17歳のときに会っていた年上の彼

年上といえば、17歳の頃のことでした。知り合いが働いていた引っ越し業者の同僚の、25歳の男性と一時期、そういう関係だったことがありました(※東京都青少年の健全な育成に関する条例が施行される前のことです)。定期的に会ってはいたけれどいつも夜で、どこに行くこともなく、ただ車の中でしゃべってイタす……といった具合で、好きではあったけれど、別にそれ以上のことを求めたいわけでもなく、その関係に満足していた。

しかし、あるとき、わたしの両親の知れることとなり「そんな年上の人と付き合うなんて、絶対にダメ! 許さない!」と激昂されました。不服に思ったわたしは夏休みだったこともあって家出を決行。「男のところに行ったに違いない!」とパニックになった両親は、どうにかして25歳男性の身元を突き止めて「うちの娘を隠しているだろ」と詰め寄ったそうですが、「隠しているもなにも、僕には同棲している彼女がいますし」と、あっさりといなされたそうです。

わたしは親が留守がちな女友達の家に泊めてもらった末、一週間後に自宅に戻ったのですが「あの男の人ね、ちゃんと大人の恋人がいて、その女の人と暮らしているらしいわよ」と哀れみの表情を浮かべつつも、鬼の首を取ったかのように言う母に、心の中で「そんなこと、わかっとったわい」と吐き返したことを今でも覚えています。
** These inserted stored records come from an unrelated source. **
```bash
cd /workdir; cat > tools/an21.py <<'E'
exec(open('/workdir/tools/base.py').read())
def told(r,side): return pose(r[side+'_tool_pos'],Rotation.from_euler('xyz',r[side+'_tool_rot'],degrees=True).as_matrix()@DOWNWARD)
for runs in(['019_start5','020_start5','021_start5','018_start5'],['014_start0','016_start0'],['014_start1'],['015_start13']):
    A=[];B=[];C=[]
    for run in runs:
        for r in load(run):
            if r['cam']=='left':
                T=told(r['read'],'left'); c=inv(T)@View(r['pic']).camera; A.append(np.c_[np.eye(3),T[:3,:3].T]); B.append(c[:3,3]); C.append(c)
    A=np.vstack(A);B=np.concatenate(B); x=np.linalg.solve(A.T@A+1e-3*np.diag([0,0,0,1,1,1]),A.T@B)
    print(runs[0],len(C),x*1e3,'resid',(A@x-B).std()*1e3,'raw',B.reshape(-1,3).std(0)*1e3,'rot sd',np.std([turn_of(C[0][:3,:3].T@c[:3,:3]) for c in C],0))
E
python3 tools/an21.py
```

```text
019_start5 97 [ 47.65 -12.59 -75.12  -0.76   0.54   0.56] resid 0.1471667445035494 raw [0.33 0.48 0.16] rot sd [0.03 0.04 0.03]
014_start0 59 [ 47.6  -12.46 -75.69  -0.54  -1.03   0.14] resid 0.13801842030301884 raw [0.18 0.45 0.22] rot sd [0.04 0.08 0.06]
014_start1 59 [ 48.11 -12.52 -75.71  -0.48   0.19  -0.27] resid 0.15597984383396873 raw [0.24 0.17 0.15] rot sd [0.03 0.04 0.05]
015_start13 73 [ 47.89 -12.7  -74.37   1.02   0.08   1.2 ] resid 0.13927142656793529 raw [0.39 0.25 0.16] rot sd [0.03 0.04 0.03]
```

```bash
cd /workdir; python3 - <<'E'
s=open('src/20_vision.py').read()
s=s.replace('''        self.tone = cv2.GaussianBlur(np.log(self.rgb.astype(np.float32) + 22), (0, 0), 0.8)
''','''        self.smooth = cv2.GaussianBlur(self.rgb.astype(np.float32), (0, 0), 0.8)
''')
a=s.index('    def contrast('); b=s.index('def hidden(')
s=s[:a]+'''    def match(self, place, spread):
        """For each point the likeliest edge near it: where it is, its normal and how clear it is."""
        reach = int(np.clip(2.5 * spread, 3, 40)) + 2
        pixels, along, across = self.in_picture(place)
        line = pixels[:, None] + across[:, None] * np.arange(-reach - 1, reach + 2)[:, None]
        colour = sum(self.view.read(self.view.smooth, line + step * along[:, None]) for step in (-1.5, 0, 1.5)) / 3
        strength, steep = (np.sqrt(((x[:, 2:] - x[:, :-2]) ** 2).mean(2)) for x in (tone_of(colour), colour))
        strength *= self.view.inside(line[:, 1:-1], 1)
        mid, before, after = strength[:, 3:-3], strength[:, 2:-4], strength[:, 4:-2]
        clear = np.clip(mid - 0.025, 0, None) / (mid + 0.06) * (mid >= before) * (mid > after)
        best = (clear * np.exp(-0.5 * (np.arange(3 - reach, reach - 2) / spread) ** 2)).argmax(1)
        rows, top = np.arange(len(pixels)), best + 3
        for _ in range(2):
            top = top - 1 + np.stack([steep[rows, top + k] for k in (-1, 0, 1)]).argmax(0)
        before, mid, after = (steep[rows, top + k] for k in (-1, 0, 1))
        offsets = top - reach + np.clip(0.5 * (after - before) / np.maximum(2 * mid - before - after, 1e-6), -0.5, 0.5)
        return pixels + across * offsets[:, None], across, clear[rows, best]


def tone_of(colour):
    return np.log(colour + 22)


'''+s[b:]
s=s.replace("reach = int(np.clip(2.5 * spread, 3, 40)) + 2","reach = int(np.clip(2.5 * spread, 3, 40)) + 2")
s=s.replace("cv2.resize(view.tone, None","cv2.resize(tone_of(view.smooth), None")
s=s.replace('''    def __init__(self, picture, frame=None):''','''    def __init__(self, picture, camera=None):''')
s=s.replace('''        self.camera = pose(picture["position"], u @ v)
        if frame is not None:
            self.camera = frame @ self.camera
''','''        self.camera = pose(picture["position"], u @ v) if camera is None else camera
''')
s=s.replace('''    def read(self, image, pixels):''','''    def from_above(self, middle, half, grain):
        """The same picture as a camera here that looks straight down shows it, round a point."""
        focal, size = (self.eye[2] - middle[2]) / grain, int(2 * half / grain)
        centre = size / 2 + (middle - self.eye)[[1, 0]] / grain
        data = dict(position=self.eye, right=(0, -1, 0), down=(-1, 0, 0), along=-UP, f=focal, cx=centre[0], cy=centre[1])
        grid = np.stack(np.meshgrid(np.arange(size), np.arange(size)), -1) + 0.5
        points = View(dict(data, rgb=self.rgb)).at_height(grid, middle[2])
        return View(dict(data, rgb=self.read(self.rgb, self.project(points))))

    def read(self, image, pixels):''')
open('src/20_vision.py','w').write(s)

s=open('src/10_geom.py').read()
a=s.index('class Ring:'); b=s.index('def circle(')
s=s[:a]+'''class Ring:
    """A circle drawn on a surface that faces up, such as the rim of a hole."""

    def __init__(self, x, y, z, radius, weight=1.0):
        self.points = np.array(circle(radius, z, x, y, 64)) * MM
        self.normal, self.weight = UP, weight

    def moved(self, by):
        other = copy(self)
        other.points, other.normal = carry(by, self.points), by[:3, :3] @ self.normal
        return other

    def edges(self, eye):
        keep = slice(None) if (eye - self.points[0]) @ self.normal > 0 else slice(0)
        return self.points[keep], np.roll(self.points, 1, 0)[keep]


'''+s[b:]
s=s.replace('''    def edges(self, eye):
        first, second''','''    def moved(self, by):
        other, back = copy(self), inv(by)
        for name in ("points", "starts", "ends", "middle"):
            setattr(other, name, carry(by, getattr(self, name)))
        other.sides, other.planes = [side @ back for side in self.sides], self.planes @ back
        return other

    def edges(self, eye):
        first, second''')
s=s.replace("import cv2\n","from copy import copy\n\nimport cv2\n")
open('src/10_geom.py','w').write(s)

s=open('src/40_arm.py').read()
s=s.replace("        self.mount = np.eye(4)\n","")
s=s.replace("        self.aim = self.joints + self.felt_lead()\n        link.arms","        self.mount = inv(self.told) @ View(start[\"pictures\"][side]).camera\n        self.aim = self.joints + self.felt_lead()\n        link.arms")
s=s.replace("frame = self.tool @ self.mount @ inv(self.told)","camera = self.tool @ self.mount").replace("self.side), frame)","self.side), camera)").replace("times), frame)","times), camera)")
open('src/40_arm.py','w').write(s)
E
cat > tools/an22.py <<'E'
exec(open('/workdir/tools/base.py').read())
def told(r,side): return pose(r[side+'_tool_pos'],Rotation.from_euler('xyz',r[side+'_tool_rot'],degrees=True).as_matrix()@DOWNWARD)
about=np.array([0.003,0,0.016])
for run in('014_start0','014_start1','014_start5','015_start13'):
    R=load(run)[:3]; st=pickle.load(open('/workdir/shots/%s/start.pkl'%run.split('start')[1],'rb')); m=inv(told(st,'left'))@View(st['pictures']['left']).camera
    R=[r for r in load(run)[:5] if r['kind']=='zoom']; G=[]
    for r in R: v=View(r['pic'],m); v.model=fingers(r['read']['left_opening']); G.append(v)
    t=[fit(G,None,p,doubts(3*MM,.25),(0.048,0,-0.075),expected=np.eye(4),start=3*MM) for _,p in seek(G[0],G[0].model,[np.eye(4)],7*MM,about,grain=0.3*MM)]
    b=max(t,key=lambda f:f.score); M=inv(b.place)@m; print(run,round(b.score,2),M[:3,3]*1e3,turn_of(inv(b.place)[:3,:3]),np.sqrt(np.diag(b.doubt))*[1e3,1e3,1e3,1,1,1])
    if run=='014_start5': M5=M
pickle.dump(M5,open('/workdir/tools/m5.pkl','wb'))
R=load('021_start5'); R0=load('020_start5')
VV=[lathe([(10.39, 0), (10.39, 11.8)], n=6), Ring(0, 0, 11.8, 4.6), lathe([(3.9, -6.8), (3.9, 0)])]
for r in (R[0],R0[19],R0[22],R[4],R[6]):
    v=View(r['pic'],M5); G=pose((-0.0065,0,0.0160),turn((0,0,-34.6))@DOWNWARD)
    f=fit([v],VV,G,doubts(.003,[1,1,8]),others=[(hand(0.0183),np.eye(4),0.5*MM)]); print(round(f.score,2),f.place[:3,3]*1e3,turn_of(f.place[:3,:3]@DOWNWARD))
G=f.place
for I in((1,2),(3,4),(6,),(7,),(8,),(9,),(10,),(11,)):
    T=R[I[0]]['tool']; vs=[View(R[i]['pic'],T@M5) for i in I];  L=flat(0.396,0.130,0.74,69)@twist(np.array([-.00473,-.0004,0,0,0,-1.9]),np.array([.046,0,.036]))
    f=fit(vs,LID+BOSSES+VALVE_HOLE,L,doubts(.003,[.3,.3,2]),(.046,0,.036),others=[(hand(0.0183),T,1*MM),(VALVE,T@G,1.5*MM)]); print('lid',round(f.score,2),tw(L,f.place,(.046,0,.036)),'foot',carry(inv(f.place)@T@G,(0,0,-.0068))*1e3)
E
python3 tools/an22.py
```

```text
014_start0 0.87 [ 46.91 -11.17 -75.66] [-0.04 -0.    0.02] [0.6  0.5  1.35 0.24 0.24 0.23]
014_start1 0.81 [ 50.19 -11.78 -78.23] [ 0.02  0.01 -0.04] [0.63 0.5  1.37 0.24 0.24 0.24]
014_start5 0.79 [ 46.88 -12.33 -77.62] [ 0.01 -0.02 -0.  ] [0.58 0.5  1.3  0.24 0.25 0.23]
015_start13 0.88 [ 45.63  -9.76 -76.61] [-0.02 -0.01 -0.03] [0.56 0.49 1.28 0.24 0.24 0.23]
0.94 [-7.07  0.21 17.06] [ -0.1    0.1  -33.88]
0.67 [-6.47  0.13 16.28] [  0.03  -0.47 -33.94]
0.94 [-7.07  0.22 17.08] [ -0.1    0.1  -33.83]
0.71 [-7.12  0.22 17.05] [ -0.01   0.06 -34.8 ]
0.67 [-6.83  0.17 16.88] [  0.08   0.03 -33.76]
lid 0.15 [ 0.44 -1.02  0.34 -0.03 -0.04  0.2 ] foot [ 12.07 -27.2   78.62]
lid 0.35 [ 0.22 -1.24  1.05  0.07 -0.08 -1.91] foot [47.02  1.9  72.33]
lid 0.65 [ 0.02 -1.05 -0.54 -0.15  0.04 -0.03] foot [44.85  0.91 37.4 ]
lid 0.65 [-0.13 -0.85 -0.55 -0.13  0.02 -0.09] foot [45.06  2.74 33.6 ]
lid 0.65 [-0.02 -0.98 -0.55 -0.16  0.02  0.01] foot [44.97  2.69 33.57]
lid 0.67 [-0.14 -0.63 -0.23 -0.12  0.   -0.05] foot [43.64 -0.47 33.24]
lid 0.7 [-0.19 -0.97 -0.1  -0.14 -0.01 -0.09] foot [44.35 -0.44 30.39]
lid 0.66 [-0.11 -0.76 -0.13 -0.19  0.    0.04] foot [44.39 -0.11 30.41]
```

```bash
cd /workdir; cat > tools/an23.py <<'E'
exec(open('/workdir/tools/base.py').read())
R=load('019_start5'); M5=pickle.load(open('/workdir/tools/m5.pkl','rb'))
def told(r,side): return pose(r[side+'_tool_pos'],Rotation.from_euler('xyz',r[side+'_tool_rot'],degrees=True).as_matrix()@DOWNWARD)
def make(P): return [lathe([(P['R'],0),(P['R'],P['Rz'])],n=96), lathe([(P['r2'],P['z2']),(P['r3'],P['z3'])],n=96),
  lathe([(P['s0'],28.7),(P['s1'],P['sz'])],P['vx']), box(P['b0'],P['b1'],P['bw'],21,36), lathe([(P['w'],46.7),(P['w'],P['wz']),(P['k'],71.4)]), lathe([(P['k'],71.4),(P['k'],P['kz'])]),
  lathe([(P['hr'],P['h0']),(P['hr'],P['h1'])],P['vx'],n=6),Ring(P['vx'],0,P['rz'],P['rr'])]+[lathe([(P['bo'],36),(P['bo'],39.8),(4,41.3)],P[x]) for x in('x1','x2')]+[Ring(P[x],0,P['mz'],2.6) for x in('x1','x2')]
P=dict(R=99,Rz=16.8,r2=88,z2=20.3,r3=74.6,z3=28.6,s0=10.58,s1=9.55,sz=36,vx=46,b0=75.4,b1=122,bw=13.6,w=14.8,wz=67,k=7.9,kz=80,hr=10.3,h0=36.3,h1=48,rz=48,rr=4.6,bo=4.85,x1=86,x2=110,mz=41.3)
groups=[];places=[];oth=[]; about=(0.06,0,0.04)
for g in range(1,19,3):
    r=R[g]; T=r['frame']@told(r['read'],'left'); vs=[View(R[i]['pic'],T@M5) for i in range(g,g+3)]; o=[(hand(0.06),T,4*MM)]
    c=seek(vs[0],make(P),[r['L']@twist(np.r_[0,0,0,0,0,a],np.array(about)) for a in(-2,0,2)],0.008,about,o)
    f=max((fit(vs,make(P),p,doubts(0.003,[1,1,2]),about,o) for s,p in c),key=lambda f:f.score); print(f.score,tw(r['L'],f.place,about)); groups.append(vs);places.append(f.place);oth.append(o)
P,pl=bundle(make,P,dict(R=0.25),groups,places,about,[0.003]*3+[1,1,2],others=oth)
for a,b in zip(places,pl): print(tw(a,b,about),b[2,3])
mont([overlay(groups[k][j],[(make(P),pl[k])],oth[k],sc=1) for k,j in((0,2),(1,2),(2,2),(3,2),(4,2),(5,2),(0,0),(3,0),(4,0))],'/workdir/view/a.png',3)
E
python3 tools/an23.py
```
さて現在、女子高生をセフレにしていた彼についてどう思うか。正直なところ、「あの男、未成年を搾取しやがって」という怒りなどはまったくなく、むしろ「あの関係を、もっと続けたかったのに、パターナリスティックな介入でだいなしになってしまって悔しい」という気持ちがあります。17歳と25歳の愚行は、もう今では許されない世の中ですけども。